Die Russische Föderation hat ca. 143 Millionen Einwohner (GIZ 2.2020c, vgl. CIA 28.2.2020). Russland ist eine Präsidialdemokratie mit föderativem Staatsaufbau. Der Präsident verfügt über weit reichende exekutive Vollmachten, insbesondere in der Außen- und Sicherheitspolitik (GIZ 2.2020a, vgl. EASO 3.2017). Er ernennt auf Vorschlag der Staatsduma den Vorsitzenden der Regierung, die stellvertretenden Vorsitzenden und die Minister, und entlässt sie (GIZ 2.2020a). Wladimir Putin ist im März 2018 bei der Präsidentschaftswahl mit 76,7% im Amt bestätigt worden (Standard.at 19.3.2018, vgl. FH 4.2.2019). Die Wahlbeteiligung lag der Nachrichtenagentur TASS zufolge bei knapp 67% und erfüllte damit nicht ganz die Erwartungen der Präsidialadministration (Standard.at 19.3.2018). Putins wohl stärkster Widersacher Alexej Nawalny durfte nicht bei der Wahl kandidieren. Er war zuvor in einem von vielen als politisch motiviert eingestuften Prozess verurteilt worden und rief daraufhin zum Boykott der Abstimmung auf, um die Wahlbeteiligung zu drücken (Presse.at 19.3.2018, vgl. FH 4.2.2019). Oppositionelle Politiker und die Wahlbeobachtergruppe Golos hatten mehr als 2.400 Verstöße gezählt, darunter mehrfach abgegebene Stimmen und die Behinderung von Wahlbeobachtern.

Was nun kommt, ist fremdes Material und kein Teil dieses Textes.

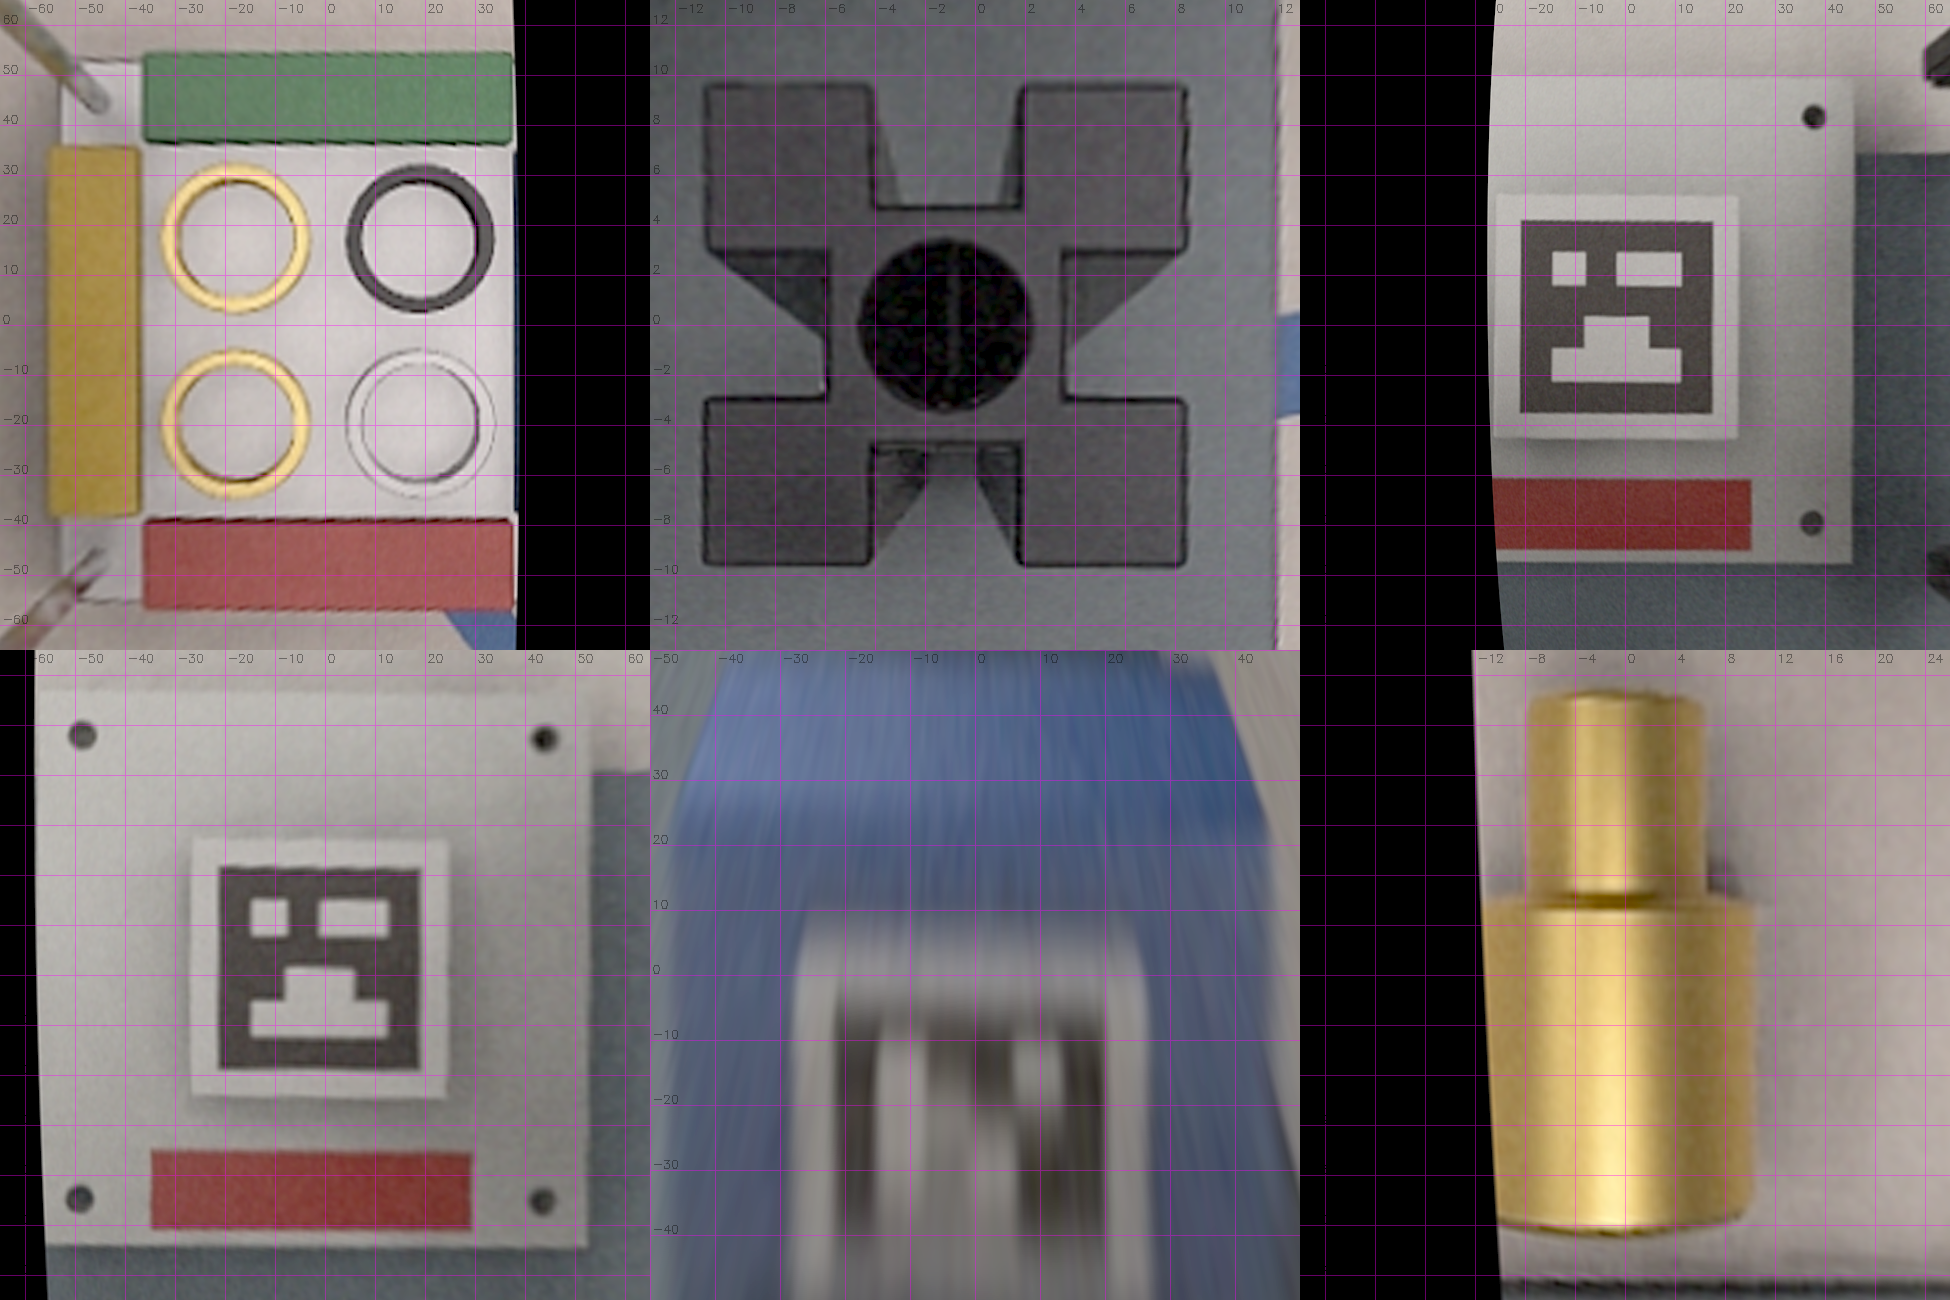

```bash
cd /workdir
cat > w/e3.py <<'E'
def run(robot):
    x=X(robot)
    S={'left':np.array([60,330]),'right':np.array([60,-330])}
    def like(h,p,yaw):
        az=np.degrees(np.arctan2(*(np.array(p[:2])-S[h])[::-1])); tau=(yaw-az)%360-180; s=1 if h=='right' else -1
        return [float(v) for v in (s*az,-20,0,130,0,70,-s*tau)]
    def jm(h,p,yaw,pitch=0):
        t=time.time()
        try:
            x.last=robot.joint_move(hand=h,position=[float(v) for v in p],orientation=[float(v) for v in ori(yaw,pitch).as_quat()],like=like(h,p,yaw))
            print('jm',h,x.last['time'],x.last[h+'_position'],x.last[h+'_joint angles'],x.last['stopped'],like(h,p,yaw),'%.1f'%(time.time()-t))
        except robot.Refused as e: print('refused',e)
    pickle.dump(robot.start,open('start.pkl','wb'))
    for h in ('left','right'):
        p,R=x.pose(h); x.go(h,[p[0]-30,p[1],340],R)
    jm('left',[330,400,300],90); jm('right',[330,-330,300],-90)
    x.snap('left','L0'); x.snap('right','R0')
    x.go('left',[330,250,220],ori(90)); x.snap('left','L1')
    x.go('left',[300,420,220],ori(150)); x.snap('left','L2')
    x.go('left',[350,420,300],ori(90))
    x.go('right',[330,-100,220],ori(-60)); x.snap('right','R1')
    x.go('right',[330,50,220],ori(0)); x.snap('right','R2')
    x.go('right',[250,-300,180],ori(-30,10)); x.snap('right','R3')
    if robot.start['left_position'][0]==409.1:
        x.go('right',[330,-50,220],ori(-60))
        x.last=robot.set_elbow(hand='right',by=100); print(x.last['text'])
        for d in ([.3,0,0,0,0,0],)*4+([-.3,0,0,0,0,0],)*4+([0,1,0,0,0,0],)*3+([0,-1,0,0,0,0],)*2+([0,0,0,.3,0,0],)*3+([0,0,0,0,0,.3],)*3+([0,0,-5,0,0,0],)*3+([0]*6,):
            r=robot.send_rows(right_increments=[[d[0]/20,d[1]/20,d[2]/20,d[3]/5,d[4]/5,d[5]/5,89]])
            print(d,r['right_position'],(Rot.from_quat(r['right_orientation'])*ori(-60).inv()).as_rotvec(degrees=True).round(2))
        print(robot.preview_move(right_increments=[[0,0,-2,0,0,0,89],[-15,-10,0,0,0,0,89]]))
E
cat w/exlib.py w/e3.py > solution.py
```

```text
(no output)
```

Wähler waren demnach auch massiv unter Druck gesetzt worden, an der Wahl teilzunehmen. Auch die Wahlkommission wies auf mutmaßliche Manipulationen hin (Tagesschau.de 19.3.2018, vgl. FH 1.2018). Putin kann dem Ergebnis zufolge nach vielen Jahren an der Staatsspitze weitere sechs Jahre das Land führen. Gemäß der [derzeitigen] Verfassung darf er nach dem Ende seiner sechsjährigen Amtszeit nicht erneut antreten, da es eine Beschränkung auf zwei aufeinander folgende Amtszeiten gibt (Tagesschau.de 19.3.2018, vgl. OSCE/ODIHR 18.3.2018).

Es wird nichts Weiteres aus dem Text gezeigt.